We are so fortunate that we can claim this verse as our own.  He IS the rock of our salvation.  He is able to support my fears, my concerns, my questions, and most importantly my deliverance from a life of eternal damnation.
But to claim such a verse, we must understand that God IS God.  That His Word is written so that we shall know the truth, so we shall not only understand and learn about the history of the Jewish nation, but how their response to Him either lifted them up or put them in grave danger.
We learn the nature of God and His demands on His people AND the compassion, the mercy and the forgiveness He provides. 
We can rest on such promises because, through Christ, we have become one of His children.  An inheritance that is far greater than any other.

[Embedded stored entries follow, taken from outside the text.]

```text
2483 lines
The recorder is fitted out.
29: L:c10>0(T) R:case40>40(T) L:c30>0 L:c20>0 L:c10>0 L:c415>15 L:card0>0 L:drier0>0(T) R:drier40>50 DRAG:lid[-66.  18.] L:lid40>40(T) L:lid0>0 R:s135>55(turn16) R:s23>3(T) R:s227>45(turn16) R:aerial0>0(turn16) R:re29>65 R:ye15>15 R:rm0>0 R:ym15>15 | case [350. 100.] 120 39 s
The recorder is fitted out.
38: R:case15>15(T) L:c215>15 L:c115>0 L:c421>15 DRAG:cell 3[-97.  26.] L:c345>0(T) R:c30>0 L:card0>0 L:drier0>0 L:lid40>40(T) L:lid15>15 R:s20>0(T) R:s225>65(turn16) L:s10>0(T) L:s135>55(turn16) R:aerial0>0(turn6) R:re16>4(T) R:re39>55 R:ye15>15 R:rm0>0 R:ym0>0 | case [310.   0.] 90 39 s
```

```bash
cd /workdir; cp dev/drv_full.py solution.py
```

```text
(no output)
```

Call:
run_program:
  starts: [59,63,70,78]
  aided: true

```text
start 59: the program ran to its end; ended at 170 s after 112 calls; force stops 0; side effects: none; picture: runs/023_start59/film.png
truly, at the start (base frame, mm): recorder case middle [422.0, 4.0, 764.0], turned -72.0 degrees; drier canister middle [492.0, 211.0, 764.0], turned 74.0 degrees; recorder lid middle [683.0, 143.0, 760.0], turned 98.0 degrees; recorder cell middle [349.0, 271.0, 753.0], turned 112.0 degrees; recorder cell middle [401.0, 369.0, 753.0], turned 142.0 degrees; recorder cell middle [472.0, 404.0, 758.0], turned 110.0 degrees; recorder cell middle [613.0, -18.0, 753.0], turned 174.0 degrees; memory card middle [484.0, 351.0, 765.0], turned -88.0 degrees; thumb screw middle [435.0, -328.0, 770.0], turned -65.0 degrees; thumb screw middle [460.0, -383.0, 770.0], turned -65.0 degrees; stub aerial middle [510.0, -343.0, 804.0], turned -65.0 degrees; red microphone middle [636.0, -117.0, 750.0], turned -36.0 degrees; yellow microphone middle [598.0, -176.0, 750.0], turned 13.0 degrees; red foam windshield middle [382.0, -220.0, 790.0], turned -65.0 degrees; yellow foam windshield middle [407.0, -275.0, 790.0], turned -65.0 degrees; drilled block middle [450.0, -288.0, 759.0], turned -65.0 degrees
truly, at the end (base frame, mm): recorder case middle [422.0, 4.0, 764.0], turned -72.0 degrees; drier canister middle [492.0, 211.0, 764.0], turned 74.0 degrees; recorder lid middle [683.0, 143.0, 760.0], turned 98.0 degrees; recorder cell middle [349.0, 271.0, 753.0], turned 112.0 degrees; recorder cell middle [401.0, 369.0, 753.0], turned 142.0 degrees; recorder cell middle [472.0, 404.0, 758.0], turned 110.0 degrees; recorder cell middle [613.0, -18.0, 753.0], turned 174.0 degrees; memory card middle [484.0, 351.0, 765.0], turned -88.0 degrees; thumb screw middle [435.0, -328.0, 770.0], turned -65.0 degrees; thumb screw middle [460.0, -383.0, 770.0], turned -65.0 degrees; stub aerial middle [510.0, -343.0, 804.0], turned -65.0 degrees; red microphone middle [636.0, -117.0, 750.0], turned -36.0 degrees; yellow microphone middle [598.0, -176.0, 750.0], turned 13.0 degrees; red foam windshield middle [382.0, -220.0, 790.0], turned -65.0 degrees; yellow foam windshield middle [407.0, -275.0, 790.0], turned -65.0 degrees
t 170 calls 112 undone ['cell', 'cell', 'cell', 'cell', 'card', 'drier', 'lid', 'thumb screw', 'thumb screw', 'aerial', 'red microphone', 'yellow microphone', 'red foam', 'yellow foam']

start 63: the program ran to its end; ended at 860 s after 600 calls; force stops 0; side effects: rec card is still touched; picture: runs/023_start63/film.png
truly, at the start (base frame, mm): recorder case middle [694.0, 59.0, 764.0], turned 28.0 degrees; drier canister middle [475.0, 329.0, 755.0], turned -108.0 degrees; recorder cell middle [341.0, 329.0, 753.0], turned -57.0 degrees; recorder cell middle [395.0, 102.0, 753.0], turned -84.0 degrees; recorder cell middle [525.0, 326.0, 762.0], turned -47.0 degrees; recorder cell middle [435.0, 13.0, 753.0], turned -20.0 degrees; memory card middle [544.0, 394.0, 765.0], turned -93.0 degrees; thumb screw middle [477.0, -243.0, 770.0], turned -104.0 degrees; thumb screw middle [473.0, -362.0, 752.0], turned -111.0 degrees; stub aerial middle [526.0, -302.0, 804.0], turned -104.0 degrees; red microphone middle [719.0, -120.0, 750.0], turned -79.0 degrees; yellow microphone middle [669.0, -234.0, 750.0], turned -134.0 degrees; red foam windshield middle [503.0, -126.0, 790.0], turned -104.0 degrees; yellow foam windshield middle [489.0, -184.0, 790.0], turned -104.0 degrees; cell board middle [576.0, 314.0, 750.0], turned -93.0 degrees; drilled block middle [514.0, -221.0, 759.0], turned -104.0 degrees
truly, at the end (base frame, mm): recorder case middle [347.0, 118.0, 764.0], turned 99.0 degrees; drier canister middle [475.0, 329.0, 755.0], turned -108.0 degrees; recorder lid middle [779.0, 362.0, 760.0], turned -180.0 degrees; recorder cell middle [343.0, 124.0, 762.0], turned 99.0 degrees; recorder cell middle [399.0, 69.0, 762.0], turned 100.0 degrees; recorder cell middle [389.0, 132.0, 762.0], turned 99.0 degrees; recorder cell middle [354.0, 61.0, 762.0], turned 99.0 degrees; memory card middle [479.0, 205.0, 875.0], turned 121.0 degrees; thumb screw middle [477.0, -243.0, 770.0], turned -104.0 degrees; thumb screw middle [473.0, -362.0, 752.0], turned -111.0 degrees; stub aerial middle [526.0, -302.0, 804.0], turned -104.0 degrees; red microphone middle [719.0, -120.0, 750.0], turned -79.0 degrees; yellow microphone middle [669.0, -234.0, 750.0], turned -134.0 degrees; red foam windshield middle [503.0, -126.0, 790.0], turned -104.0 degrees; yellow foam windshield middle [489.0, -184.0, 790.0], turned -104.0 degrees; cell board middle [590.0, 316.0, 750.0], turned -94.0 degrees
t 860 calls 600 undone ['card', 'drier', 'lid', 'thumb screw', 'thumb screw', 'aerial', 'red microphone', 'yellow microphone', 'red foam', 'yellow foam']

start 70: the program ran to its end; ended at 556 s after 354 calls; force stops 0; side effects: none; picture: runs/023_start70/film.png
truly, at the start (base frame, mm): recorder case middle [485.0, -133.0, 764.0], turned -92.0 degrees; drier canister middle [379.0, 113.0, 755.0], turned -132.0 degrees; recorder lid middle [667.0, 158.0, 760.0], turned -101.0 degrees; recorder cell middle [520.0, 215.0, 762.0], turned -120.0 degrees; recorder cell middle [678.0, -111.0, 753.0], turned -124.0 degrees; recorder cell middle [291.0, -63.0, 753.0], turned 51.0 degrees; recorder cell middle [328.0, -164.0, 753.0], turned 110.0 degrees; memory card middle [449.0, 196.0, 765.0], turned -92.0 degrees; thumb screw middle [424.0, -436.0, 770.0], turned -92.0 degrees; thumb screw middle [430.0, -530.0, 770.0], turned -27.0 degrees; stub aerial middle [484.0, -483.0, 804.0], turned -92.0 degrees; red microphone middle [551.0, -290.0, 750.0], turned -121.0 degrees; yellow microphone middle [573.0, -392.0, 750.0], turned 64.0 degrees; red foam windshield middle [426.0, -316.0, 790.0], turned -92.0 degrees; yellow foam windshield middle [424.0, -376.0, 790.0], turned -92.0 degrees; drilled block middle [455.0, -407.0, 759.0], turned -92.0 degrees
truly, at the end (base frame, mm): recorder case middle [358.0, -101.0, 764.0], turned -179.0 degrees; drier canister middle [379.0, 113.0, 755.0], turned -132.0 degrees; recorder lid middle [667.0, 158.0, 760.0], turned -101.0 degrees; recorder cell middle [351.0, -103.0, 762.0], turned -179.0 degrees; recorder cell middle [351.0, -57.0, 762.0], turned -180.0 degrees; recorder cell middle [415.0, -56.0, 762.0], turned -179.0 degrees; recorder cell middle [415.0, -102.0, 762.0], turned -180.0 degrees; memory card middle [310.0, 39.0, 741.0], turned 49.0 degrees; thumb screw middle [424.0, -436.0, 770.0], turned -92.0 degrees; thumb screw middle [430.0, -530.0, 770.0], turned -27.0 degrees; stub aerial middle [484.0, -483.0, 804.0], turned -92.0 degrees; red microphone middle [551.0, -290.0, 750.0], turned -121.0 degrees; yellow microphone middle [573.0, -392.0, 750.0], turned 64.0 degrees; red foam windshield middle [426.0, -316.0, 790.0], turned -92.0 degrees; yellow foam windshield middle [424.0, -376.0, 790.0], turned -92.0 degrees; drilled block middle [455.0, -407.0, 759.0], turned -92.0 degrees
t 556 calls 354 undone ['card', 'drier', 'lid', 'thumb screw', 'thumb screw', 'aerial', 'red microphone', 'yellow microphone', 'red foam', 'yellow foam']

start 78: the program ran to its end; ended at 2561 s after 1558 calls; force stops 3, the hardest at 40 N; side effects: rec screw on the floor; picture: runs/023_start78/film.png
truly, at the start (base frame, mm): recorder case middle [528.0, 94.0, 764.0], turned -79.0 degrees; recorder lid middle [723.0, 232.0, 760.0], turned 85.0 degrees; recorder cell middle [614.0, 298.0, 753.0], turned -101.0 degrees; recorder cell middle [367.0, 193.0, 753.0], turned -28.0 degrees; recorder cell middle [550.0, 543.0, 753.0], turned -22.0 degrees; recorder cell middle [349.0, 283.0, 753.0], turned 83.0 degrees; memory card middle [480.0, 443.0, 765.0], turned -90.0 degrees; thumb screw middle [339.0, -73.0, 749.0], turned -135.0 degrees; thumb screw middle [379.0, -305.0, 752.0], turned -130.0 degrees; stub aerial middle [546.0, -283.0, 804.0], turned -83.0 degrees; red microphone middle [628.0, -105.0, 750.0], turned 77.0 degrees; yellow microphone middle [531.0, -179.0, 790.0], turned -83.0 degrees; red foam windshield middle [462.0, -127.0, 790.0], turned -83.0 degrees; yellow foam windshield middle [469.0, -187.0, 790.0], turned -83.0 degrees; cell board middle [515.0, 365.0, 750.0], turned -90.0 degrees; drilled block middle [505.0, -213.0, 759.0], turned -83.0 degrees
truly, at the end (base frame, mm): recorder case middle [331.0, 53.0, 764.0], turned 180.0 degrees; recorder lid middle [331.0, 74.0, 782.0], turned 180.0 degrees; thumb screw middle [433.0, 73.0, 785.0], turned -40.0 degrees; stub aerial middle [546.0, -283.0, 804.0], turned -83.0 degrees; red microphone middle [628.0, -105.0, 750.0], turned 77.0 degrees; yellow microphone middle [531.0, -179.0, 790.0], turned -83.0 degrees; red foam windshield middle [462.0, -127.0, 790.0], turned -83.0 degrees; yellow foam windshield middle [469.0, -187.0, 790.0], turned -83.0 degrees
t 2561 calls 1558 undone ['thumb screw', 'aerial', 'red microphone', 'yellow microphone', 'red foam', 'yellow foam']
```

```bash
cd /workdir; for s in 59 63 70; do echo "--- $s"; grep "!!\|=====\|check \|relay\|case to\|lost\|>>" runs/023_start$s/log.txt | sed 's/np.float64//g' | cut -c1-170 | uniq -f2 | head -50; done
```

One of the greatest gifts, outside of salvation, is His desire to provide us with the wisdom we need in sharing His love, working and serving Him and countering the attacks of satan.
I lack His wisdom in so many ways.  But James helps make it clear that we can go on from fearing God as the beginning of wisdom to gaining the wisdom and knowledge He has to offer.
James 1:5-8  If any of you lack wisdom, let him ask of God, that giveth to all men liberally, and upbraideth not; and it shall be given him.
6 But let him ask in faith, nothing wavering. For he that wavereth is like a wave of the sea driven with the wind and tossed.
7 For let not that man think that he shall receive any thing of the Lord.
8 A double minded man is unstable in all his ways.
For let not that man think that he shall receive any thing of the Lord.
8 A double minded man is unstable in all his ways.
We ask for things, but forget that in order to receive them we must trust Him, believe in Him and follow Him. 
The promises are there for us to claim, but only under the conditions God puts down, not what our opinion of what He should do, but what He tells us to do.
So many times in my life, I have forgotten that fact.
I need to focus on my obligations to Him, not just to the benefits I receive by accepting him.